El caso más reciente es su pas de deux con Vladímir Putin. Primero, Trump dio al líder ruso exactamente cincuenta días para acordar un alto el fuego en Ucrania. La precisión de la cifra —ni cuarenta y nueve, ni cincuenta y uno— sugería cálculo, quizá incluso estrategia. Pero estrategia es como un virus para Trump. A los pocos días, el plazo se redujo a doce días. El mensaje pretendía ser de urgencia; el efecto fue de autoparodia. ¿Y cuando terminó la cuenta atrás sin ningún avance significativo por parte de Rusia? Nada. Sin sanciones, sin presión, ni siquiera el equivalente diplomático de una mirada de desaprobación. En cambio, Trump anunció una cumbre que se celebraría en Alaska el 15 de agosto de 2025, sin concesiones sustanciales de Moscú mientras tanto: solo él y Putin, sin europeos, sin Zelenski. Y antes incluso de sentarse a la mesa, entregó el punto principal: Ucrania tendría que ceder el 20 % de su territorio, ya ocupado, y Rusia “intercambiaría” algo propio (quizá un campo de patatas de dos acres), una fórmula tan desigual que bien podría haberse redactado en el Kremlin. De hecho, las exigencias de Putin siguen incluyendo la neutralidad de Ucrania, su desmilitarización y su retirada de amplias regiones, exigencias rechazadas de plano por Kiev y sus aliados. Fue apaciguamiento como espectáculo previo, capitulación sin contienda.
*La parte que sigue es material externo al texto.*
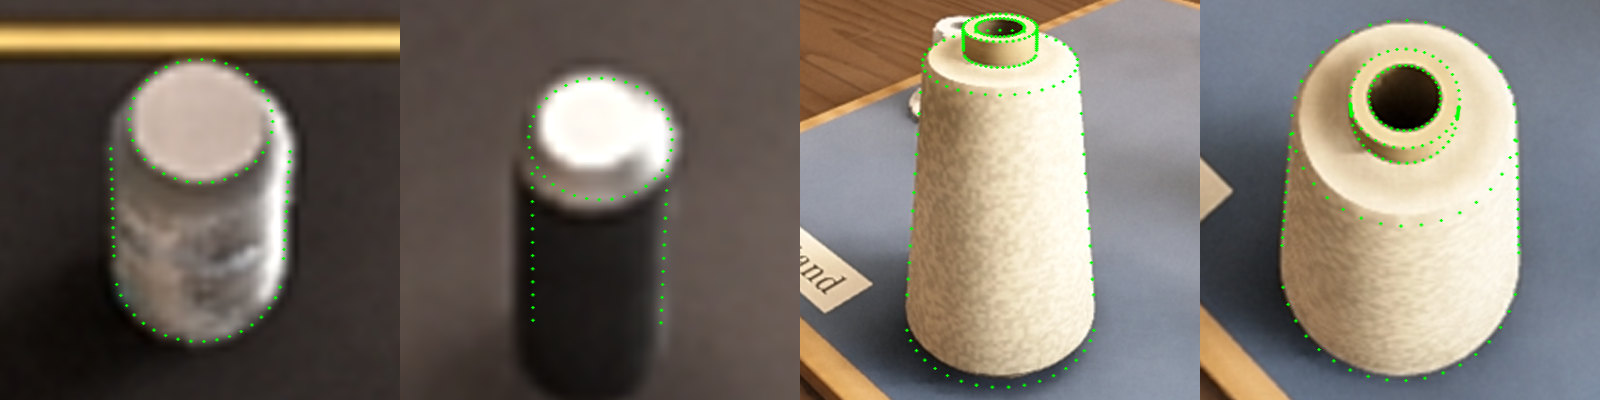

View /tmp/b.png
Si se tratara de un único lapsus, uno podría atribuirlo al cansancio o a un mal consejo. Pero la primera gran prueba de concepto de la diplomacia TACO llegó en 2017, cuando Trump amenazó a Corea del Norte con “fuego y furia como el mundo nunca ha visto” si continuaba con sus provocaciones nucleares. Era el tipo de frase que hace que los asesores del Pentágono busquen mapas de búnkeres y que los productores de noticias por cable preparen titulares rojos. Pero al año siguiente, el pulso nuclear dio paso a un ritual de cortejo inédito en la geopolítica moderna. Kim Jong-un, antes “Pequeño Hombre Cohete”, pasó a ser “Presidente Kim”, luego simplemente “Kim” y, finalmente, según Trump, el tipo de amigo por correspondencia cuyas cartas guardarías en una caja de zapatos bajo la cama.

“Son cartas hermosas”, dijo Trump a las cámaras en septiembre de 2018. “Nos enamoramos”.
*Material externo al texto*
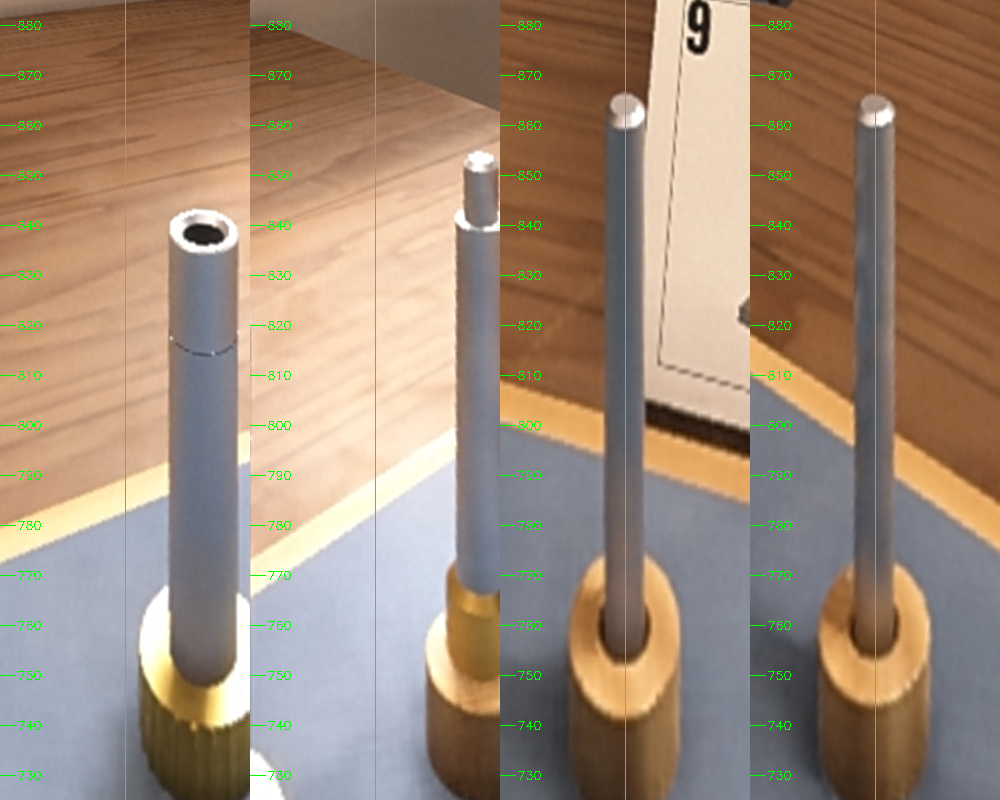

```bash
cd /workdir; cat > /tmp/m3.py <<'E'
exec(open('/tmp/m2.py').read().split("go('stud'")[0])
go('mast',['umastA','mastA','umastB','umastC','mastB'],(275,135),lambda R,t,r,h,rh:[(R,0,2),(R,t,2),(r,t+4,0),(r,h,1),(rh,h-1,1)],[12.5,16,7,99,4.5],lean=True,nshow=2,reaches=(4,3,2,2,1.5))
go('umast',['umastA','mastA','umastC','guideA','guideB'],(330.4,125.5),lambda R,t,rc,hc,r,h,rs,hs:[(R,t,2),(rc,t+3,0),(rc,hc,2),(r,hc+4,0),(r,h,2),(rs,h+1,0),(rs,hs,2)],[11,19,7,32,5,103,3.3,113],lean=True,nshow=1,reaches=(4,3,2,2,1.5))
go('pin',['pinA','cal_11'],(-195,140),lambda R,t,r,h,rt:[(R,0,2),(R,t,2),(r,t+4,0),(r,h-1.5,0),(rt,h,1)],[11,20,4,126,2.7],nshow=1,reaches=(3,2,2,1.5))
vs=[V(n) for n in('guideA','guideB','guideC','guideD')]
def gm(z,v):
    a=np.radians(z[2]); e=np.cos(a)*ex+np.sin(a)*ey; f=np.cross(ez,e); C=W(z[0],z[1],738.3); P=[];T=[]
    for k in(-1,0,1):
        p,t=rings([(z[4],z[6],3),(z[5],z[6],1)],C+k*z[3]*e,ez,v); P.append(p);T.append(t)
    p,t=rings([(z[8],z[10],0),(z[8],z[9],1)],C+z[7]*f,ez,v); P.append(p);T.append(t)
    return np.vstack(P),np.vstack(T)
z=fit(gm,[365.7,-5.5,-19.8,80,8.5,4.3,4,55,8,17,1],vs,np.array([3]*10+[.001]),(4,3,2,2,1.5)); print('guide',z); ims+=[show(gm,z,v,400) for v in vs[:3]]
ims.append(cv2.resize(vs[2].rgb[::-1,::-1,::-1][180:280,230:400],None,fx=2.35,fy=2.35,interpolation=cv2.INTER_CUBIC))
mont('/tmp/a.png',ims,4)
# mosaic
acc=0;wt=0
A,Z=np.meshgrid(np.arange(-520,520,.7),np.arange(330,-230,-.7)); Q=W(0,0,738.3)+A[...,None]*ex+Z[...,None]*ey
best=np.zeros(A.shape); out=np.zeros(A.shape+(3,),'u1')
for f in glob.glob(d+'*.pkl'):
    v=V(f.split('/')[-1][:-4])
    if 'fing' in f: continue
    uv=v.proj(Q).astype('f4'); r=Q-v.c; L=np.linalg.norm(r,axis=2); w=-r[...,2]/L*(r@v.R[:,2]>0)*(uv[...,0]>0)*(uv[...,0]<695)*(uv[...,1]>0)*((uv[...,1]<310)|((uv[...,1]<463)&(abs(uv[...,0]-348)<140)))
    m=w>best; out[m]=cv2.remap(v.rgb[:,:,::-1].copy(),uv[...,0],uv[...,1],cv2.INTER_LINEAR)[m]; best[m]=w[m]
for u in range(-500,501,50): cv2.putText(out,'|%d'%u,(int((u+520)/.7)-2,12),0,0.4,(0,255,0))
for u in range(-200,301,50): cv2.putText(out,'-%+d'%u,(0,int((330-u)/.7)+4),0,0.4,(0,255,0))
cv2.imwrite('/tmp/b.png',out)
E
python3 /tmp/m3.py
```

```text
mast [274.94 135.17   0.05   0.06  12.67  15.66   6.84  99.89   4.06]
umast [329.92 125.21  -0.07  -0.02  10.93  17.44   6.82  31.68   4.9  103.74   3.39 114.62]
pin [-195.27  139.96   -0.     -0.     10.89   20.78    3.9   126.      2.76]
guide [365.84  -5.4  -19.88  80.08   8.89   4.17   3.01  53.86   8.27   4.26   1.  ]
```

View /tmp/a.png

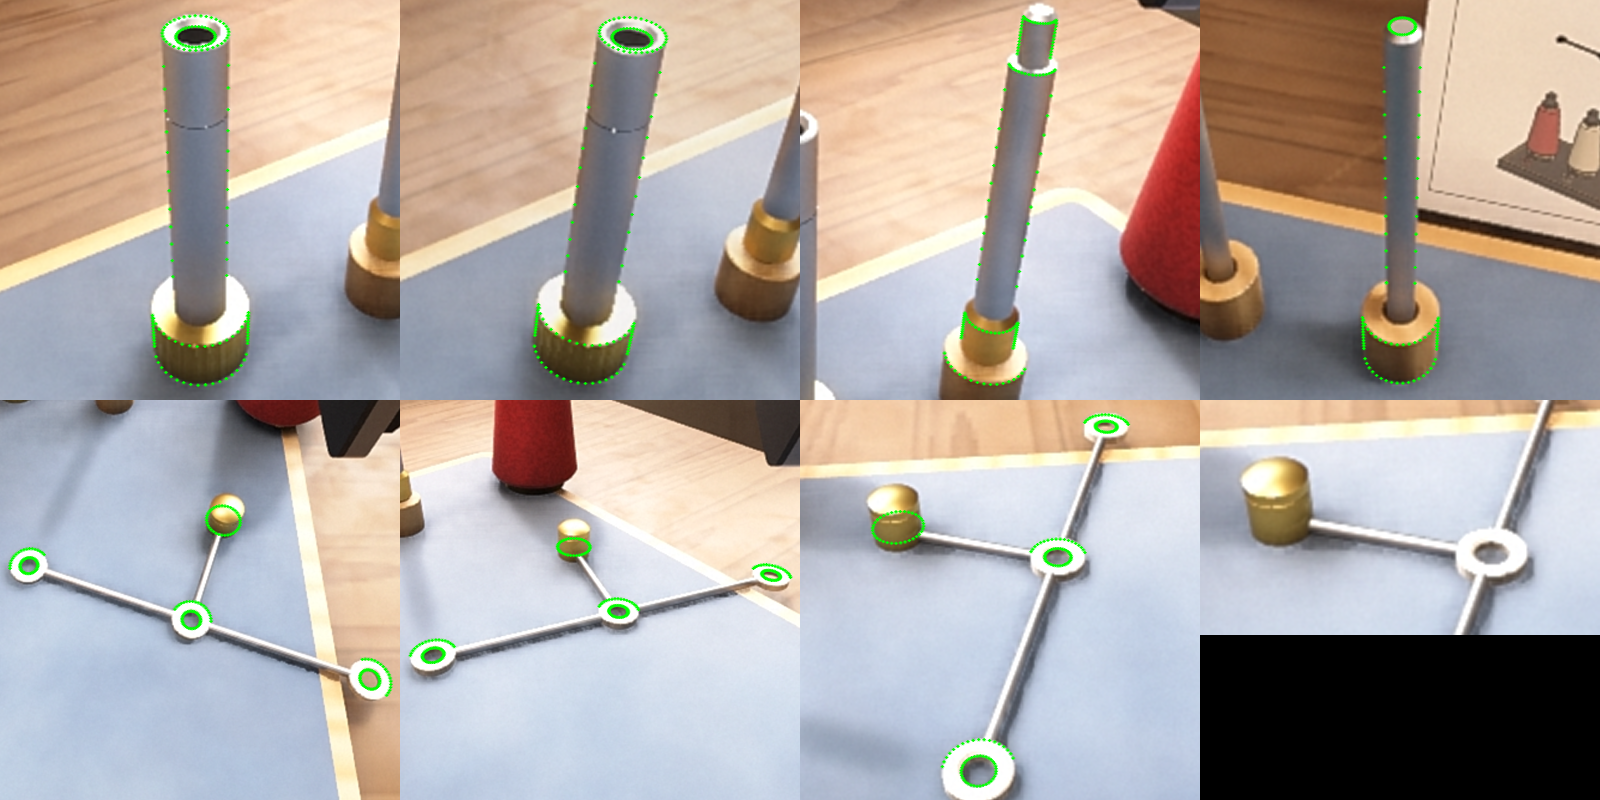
Las cartas eran reales: redactadas con tanta floritura que parecía que Kim había contratado al fantasma de Pablo Neruda para trabajar de noche para el Ministerio de Asuntos Exteriores norcoreano. En ellas, Trump era elogiado por su “reputación exaltada” y sus “actividades enérgicas” por la paz mundial. Kim proponía más “reuniones históricas”, mientras Trump correspondía con invitaciones y autorretratos en el medio de la adulación, como si fueran amantes. Fue un romance epistolar desarrollado con el telón de fondo de pruebas de misiles y violaciones de derechos humanos, un dúo con partitura para ojivas termonucleares y papel membretado diplomático. Y cuando finalmente se encontraron en Singapur y más tarde en la zona desmilitarizada, el mundo fue testigo del espectáculo de un presidente estadounidense cruzando la línea de demarcación hacia Corea del Norte, sonriendo como un hombre que sorprende a una vieja llama. Las cumbres produjeron álbumes de fotos, monedas conmemorativas y una estantería de jactancia presidencial. Lo que no produjeron fue desnuclearización. Corea del Norte mantuvo su arsenal, amplió su programa de misiles y volvió a emitir amenazas cuando la diplomacia se desinfló. Pero en el método TACO, el resultado importaba menos que la imagen. Trump había sustituido el “fuego y furia” por un montón de cartas de amor y declaró la misión cumplida: más marca y nada de sustancia.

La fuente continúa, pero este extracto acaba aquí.